Sukses

Top 3: Kate Middleton Tampil Cantik Memainkan Piano di Ajang Eurovision

Artikel tentang bikin kejutan di ajang Eurovision, Kate Middleton tampil cantik sambil memainkan piano menjadi yang terpopuler di kanal Citizen6-Liputan6.com.

Liputan6.com, Jakarta - Kate Middleton bergabung dalam keriuhan Kontes Eurovision dengan mengambil bagian dalam urutan pembukaan acara.

Untuk Grand Final, Kate Middleton bergabung dengan banyak pemain untuk tampil dalam film pembuka.

Film pendek tersebut menghadirkan juara tahun lalu, Kalush Orchestra yang menampilkan entri kemenangan mereka, Stefania, dari stasiun metro Maidan Nezalezhnosti di jantung Kyiv, Ukraina.

Kemudian film pendek itu berlanjut dengan penampilan singkat beberapa ikon Inggris, termasuk Putri Kate Middleton, Andrew Lloyd Webber, Sam Ryder, Ms Banks, Ballet Black, Bolt Strings, dan Joss Stone.

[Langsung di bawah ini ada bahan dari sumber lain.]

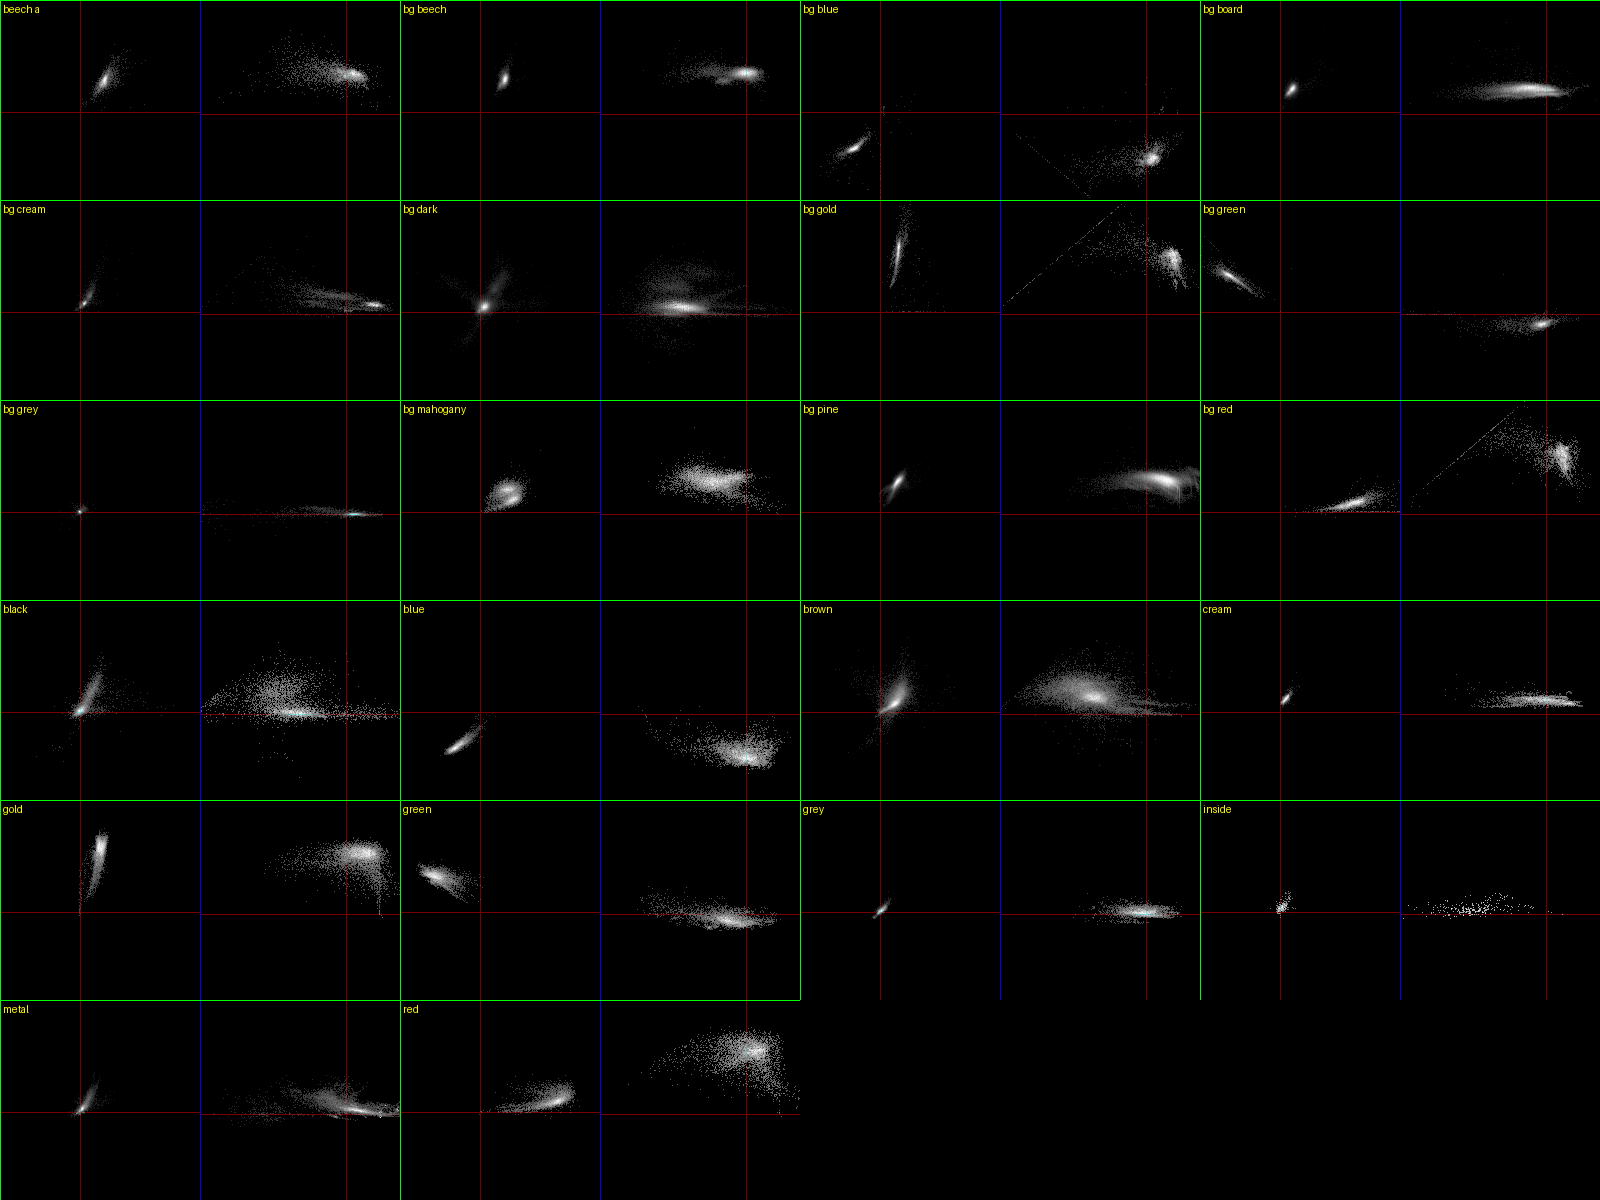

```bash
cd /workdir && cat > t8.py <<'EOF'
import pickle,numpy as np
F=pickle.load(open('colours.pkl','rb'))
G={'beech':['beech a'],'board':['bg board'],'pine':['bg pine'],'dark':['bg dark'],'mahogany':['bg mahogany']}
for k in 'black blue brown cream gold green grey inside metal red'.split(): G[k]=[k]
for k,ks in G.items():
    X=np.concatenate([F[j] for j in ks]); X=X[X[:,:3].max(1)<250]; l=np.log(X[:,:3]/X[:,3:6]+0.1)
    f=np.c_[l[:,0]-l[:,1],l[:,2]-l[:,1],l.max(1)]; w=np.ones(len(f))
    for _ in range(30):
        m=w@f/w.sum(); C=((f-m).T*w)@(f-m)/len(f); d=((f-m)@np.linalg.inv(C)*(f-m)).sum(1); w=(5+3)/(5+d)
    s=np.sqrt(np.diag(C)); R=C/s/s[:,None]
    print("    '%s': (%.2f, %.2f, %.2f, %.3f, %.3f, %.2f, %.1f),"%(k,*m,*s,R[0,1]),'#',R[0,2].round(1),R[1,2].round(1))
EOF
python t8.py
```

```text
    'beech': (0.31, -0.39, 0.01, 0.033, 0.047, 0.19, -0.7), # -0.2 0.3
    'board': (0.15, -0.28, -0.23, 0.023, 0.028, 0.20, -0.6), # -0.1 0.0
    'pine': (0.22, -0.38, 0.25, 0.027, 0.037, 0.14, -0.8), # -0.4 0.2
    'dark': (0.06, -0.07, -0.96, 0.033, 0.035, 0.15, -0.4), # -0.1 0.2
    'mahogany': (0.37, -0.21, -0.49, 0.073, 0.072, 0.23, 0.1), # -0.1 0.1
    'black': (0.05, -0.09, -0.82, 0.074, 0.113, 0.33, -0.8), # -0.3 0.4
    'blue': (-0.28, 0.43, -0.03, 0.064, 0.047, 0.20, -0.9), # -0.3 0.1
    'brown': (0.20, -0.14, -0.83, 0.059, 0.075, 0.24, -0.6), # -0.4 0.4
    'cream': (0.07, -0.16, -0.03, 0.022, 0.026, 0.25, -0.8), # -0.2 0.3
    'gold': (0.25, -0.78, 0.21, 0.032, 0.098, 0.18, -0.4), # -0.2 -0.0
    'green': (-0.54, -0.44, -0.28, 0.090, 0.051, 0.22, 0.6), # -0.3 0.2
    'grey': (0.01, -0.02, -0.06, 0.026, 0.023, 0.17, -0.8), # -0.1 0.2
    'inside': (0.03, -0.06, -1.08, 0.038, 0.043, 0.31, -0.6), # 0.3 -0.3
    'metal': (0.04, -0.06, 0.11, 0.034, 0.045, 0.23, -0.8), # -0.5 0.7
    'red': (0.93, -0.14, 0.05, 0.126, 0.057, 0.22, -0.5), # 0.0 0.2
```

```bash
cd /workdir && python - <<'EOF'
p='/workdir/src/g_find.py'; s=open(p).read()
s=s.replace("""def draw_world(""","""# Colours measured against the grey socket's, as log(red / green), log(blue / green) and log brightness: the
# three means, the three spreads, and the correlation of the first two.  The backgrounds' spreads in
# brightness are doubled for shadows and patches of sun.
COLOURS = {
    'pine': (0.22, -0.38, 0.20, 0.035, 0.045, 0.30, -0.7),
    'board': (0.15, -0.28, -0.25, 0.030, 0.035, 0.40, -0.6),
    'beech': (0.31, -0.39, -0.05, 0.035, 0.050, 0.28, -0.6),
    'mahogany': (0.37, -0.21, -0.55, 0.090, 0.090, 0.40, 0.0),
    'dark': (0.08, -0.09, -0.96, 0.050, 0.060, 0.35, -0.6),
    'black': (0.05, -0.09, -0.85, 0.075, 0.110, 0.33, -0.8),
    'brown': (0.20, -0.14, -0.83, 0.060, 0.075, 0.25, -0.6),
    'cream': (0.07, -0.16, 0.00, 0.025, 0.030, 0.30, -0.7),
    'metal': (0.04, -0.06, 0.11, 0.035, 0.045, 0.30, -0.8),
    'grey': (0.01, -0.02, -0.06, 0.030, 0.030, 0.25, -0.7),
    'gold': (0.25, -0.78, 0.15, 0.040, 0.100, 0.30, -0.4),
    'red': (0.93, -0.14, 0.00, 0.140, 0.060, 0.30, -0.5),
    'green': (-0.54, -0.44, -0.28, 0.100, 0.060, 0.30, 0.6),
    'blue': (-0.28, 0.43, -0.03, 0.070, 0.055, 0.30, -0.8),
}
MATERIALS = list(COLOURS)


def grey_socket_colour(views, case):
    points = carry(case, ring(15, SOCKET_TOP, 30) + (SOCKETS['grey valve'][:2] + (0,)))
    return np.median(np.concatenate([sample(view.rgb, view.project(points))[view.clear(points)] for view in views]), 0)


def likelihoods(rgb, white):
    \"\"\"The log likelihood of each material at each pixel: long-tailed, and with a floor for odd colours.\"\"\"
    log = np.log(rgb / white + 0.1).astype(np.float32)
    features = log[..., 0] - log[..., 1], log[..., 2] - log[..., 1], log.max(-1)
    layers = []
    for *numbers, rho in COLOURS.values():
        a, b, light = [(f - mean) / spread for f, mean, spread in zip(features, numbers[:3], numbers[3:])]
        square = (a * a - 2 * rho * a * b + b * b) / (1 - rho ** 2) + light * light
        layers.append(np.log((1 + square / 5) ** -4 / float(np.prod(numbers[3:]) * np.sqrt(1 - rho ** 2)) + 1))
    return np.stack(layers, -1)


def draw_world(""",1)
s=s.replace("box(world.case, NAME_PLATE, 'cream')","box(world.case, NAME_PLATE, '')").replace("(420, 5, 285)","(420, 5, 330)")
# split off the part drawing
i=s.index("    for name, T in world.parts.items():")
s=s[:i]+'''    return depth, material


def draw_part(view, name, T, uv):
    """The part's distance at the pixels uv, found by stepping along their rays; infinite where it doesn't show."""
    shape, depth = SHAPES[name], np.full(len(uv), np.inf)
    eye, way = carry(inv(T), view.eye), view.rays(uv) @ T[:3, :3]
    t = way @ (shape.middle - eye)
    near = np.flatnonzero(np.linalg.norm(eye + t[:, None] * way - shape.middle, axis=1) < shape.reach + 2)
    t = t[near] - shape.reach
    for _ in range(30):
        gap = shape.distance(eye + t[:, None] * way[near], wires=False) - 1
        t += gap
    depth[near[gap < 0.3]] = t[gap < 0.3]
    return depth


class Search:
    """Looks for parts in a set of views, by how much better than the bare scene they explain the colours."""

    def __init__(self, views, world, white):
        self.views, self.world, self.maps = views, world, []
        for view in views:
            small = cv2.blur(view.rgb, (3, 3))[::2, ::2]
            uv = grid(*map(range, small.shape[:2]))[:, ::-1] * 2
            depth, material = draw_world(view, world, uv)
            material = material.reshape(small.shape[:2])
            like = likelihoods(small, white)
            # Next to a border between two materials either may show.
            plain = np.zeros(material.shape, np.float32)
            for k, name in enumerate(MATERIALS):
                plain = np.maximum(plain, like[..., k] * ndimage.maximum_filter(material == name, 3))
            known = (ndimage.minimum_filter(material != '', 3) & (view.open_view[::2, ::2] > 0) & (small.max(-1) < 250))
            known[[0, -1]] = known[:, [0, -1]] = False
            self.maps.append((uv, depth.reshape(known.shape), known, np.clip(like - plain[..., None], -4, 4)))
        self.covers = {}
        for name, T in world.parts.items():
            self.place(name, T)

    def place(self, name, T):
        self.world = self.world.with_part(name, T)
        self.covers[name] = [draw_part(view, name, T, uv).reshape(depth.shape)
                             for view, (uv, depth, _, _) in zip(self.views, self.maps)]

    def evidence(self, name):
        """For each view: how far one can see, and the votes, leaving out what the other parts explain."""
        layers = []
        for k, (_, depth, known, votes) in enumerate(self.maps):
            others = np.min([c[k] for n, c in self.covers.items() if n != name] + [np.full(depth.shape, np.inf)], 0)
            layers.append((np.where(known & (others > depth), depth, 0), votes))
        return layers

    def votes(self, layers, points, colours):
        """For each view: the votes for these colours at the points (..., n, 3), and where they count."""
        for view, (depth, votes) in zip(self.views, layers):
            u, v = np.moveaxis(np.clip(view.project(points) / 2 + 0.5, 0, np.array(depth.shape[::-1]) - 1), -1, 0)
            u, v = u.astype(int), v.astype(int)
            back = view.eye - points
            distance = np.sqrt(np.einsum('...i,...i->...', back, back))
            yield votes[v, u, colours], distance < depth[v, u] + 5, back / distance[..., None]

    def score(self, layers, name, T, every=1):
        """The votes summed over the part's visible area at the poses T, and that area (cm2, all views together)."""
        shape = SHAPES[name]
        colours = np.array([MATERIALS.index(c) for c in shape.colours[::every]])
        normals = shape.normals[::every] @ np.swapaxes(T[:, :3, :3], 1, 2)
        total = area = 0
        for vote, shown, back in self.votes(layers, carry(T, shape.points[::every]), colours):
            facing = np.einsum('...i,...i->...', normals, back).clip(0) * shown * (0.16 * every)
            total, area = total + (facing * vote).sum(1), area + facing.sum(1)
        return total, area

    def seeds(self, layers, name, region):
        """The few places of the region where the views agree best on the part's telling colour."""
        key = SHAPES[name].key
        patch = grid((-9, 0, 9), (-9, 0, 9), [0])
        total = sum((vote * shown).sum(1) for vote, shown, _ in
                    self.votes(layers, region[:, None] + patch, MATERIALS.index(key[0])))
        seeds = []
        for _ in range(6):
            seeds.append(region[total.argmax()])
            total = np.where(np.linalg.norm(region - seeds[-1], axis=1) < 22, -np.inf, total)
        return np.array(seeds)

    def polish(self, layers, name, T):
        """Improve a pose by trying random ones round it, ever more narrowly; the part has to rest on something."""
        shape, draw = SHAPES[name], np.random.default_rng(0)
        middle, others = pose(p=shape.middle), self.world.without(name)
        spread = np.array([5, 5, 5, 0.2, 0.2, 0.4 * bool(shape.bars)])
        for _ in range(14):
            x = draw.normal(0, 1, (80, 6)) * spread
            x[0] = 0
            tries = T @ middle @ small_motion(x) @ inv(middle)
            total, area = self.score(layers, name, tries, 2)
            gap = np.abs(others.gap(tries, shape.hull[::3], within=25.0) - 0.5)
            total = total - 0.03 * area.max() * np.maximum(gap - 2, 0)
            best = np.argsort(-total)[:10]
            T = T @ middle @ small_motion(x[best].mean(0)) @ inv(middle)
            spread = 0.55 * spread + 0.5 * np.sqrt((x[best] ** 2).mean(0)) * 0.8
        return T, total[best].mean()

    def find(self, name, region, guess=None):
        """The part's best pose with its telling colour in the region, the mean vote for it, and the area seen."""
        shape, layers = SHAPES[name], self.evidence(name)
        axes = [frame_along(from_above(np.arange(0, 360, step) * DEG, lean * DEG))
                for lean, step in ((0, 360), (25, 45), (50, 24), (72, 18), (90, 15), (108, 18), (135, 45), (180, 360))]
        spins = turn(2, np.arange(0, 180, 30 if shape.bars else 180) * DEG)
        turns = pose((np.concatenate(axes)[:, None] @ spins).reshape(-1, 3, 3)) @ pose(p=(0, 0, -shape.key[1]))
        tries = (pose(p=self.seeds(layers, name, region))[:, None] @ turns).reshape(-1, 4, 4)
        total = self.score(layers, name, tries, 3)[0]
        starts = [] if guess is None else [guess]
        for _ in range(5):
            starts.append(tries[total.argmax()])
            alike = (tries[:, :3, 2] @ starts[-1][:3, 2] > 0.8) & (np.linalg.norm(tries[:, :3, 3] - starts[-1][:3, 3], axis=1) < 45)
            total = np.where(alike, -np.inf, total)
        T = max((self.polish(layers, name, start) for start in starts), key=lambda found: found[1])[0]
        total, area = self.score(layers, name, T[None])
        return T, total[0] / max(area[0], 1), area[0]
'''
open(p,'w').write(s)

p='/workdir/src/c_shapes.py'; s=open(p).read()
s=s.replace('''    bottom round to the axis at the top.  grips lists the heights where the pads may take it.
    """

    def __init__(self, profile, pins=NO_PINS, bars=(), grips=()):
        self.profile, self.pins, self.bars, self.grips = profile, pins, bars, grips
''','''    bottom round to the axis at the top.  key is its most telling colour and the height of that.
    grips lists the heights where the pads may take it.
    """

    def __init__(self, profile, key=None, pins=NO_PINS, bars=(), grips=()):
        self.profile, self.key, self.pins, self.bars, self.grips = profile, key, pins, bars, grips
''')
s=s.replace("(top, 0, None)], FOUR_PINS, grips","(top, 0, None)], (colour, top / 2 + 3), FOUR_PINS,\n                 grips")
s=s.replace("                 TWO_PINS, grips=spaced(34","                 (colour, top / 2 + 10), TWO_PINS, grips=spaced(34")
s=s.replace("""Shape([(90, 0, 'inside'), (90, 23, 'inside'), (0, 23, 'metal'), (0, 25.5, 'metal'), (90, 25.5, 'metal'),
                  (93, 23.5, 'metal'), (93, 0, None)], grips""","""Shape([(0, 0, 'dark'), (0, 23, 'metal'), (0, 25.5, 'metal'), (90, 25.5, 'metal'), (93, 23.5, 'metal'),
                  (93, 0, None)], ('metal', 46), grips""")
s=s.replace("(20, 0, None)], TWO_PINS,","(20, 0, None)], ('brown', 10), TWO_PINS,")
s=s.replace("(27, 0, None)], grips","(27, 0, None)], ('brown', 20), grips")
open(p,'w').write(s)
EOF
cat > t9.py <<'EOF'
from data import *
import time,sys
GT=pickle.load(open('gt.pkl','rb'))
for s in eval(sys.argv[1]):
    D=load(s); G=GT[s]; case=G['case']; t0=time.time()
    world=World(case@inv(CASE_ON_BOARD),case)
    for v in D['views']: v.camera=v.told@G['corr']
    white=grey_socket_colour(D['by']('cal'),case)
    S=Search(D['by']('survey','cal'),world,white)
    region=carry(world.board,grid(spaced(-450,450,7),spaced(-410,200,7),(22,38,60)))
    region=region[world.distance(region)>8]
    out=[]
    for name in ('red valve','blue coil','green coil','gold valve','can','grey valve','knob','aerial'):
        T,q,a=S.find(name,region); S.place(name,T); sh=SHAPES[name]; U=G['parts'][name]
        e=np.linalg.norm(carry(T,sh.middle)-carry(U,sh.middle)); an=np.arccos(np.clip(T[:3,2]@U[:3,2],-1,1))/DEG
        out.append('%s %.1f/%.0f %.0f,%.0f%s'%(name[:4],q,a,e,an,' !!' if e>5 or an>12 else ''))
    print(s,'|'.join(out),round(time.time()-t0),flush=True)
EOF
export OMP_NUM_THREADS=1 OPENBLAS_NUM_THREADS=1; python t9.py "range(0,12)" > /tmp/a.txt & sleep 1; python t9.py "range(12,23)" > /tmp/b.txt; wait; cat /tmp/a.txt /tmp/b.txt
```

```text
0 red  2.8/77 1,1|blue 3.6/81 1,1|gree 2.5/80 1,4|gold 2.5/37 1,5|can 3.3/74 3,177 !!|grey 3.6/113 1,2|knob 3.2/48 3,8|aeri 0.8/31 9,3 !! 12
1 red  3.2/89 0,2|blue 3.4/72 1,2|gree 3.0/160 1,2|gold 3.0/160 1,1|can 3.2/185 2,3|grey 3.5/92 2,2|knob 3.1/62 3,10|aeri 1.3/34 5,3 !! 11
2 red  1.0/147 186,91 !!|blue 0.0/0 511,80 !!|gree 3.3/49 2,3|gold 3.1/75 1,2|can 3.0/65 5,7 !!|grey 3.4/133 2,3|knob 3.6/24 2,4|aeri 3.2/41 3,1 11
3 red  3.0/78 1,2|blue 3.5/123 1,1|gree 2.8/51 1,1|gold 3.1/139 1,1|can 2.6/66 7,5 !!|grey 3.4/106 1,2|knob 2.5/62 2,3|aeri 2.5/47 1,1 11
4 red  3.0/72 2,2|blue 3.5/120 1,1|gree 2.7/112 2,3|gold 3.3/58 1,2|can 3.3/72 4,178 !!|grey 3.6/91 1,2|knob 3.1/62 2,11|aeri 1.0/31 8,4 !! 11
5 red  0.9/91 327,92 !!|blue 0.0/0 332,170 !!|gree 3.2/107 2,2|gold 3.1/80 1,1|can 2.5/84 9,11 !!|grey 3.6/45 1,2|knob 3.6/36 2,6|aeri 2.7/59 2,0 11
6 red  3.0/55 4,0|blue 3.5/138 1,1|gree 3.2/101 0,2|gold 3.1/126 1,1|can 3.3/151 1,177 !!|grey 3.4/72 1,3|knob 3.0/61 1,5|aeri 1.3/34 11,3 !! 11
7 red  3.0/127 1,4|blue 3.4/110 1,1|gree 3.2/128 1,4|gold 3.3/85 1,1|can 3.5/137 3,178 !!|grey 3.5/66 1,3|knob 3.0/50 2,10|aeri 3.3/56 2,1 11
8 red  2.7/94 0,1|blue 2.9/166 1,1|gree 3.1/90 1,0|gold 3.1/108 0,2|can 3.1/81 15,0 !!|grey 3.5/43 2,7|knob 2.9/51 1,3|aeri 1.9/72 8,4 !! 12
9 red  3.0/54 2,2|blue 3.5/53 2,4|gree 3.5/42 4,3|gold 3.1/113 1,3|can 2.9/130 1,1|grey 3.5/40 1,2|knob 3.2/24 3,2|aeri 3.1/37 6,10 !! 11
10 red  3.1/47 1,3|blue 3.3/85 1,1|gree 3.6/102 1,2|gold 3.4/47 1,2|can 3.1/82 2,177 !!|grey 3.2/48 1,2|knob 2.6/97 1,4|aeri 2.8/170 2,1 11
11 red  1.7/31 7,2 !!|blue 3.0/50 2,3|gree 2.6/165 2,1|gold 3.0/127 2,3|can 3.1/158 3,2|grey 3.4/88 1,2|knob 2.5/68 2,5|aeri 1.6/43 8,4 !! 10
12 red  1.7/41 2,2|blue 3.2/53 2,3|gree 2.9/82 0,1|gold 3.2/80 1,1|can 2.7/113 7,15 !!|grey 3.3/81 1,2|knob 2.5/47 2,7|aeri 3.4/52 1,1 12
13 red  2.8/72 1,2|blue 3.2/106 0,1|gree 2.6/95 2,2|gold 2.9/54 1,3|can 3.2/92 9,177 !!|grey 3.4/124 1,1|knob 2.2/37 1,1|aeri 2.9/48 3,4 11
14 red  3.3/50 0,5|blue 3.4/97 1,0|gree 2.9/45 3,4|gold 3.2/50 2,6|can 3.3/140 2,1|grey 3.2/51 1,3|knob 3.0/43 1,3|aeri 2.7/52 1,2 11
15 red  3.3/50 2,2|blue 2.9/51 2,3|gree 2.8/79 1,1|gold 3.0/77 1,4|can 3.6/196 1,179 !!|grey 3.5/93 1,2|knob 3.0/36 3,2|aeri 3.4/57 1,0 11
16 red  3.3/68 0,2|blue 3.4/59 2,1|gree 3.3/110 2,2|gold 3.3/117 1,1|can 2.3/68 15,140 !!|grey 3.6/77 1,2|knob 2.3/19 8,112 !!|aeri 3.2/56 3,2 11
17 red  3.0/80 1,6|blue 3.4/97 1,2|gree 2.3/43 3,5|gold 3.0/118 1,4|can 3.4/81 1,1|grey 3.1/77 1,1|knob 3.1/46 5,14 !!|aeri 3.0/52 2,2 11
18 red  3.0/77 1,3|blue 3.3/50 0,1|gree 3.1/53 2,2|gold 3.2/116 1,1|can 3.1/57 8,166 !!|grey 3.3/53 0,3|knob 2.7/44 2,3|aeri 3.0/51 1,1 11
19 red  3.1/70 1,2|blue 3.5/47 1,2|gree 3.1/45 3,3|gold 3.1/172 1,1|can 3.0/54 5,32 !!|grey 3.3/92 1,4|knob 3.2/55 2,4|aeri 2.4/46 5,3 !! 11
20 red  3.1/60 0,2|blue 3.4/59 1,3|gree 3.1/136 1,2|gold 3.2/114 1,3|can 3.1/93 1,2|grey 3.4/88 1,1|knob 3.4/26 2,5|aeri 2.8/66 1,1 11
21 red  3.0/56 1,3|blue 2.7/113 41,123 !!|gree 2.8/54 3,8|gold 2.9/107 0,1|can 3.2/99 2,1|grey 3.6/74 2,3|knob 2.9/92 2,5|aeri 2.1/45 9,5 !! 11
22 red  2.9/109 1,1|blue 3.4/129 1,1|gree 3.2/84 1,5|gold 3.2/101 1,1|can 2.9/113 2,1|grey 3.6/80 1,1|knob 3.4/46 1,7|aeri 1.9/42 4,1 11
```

Kontribusi istri dari Pangeran William untuk film tersebut melibatkan pertunjukan piano instrumental pendek, yang diciptakan oleh Joe Price dan Kojo Samuel, dan direkam awal bulan ini. Segmen pendeknya direkam di Crimson Drawing Room of Windsor Castle.

Dalam film pendek itu, Kate tampak cantik dalam balutan gaun one-shoulder berwarna biru saat dia tampil memainkan piano. Dia menata rambut cokelatnya yang dibiarkan tergerai bergelombang di atas bahunya.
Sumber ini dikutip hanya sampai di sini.